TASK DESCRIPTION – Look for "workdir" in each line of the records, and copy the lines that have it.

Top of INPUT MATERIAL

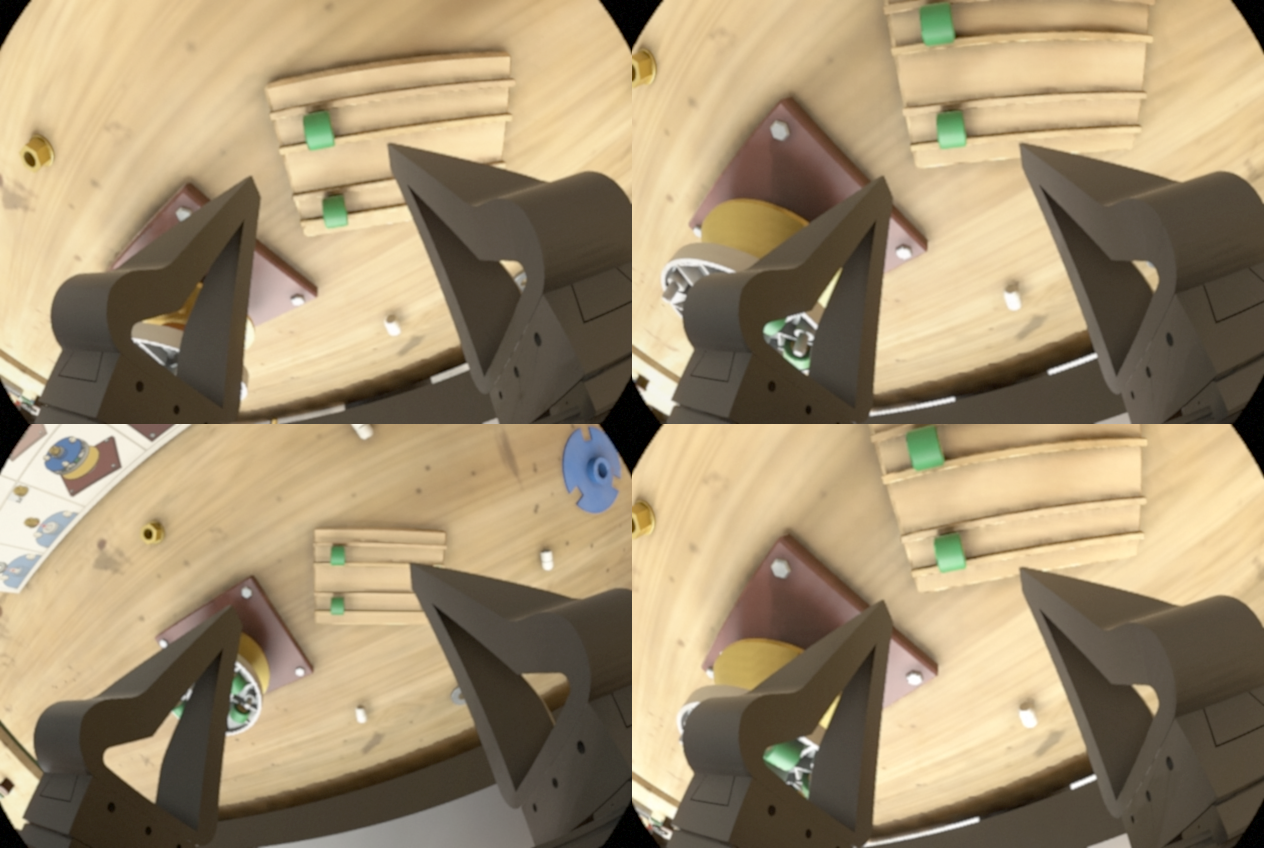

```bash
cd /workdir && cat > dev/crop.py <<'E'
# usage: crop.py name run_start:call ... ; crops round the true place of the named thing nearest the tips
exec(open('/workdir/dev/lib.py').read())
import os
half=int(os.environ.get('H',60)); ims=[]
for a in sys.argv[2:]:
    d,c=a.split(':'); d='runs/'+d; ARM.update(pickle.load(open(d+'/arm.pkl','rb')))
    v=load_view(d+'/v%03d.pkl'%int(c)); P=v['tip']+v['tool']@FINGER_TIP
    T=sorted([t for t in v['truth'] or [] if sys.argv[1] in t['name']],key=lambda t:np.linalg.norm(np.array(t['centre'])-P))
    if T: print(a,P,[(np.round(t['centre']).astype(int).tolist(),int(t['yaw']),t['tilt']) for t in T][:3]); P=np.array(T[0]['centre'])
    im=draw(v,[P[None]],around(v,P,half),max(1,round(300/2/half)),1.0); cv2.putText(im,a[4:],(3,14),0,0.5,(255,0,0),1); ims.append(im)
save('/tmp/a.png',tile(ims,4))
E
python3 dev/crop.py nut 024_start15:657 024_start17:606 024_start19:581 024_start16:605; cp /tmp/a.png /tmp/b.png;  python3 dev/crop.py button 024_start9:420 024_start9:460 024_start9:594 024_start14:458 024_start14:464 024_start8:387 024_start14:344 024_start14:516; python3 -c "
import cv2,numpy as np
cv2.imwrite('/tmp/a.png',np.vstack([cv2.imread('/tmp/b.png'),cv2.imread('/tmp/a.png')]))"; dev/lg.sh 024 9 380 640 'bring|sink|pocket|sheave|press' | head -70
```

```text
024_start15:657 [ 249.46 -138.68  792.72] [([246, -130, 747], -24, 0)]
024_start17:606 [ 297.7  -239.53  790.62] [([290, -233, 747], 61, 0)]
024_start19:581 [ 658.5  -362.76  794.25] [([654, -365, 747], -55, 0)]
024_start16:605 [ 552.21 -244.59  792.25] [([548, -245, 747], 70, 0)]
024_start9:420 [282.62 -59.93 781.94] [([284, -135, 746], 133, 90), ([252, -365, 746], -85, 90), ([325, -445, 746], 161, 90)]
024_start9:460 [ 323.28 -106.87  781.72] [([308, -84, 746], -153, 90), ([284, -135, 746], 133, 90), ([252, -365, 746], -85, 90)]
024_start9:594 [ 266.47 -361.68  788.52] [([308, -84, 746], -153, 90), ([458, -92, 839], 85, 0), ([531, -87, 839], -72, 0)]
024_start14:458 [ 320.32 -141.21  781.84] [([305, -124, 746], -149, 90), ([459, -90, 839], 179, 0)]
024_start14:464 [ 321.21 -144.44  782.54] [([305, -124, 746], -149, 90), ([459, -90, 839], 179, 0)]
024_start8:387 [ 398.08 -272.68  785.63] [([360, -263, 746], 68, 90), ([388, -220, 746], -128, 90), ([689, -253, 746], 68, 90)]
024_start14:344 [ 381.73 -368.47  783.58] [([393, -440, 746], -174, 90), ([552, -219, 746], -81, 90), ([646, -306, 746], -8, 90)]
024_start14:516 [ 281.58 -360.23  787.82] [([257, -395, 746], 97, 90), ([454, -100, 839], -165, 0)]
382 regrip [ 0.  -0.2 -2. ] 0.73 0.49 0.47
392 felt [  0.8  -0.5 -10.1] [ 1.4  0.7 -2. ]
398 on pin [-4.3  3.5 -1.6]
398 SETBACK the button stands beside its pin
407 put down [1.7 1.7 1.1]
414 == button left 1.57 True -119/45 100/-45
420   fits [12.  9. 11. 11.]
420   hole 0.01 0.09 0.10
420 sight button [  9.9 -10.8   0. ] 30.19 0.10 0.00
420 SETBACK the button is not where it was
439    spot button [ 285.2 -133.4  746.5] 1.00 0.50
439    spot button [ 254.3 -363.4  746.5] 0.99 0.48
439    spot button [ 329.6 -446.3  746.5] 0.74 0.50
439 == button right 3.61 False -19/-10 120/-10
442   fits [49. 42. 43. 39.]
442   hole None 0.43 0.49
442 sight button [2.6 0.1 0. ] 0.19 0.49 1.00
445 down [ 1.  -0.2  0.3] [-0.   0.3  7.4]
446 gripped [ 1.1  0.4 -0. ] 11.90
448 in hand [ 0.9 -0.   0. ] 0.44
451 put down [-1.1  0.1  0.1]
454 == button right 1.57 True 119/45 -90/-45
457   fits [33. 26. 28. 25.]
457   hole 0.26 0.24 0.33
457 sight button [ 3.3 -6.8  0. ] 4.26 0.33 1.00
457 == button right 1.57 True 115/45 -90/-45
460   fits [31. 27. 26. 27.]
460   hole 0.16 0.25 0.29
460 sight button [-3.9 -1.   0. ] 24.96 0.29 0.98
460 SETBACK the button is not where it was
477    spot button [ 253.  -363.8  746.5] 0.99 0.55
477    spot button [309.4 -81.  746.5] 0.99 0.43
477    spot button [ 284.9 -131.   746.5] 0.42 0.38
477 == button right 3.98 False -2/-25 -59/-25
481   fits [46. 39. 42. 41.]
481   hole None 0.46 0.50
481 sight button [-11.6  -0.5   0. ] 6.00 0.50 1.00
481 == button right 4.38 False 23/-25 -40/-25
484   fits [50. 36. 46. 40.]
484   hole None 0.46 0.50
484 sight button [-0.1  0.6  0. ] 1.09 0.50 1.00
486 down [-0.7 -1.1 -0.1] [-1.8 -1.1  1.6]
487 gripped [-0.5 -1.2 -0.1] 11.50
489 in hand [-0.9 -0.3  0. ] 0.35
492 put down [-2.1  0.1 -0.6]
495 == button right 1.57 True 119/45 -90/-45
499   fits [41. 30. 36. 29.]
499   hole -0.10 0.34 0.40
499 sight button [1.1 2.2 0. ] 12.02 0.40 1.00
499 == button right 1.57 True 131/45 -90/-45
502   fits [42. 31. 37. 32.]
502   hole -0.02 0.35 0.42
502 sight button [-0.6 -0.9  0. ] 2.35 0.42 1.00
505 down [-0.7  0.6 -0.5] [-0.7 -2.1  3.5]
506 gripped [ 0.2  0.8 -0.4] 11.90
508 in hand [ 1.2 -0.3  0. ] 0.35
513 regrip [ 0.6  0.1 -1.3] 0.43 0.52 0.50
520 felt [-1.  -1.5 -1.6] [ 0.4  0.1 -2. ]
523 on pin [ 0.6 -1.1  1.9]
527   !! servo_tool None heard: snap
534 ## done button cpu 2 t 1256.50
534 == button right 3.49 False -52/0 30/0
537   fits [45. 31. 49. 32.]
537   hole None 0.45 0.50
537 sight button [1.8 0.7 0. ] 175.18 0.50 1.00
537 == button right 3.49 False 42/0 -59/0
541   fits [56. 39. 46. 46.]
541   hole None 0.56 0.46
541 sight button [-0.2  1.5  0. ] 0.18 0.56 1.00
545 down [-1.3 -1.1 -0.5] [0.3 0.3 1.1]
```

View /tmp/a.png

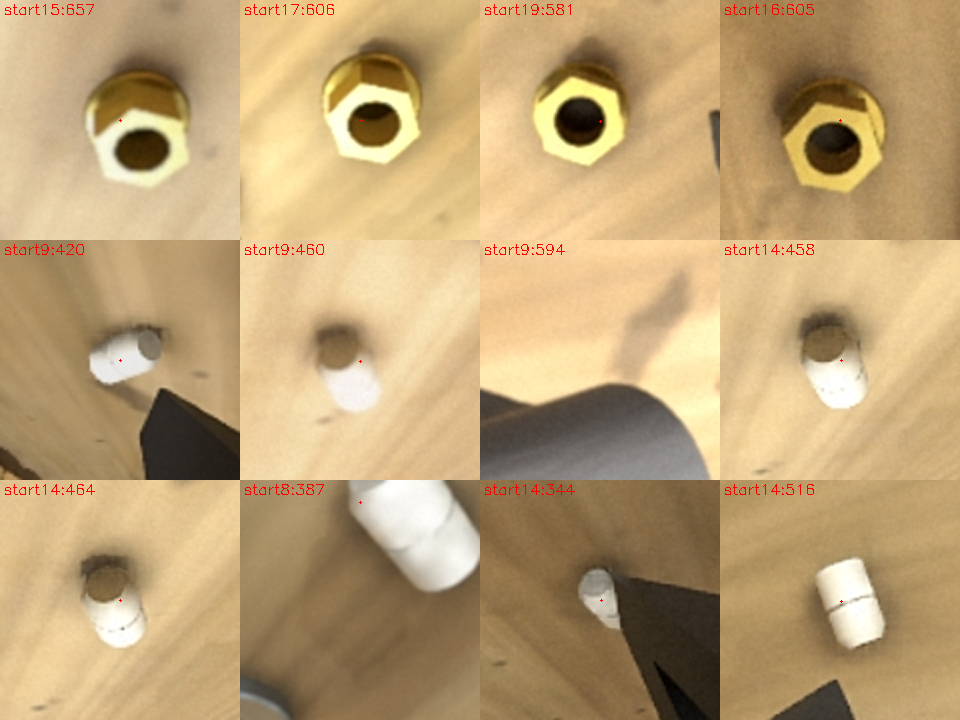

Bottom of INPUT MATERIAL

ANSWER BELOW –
cd /workdir && cat > dev/crop.py <<'E'
exec(open('/workdir/dev/lib.py').read())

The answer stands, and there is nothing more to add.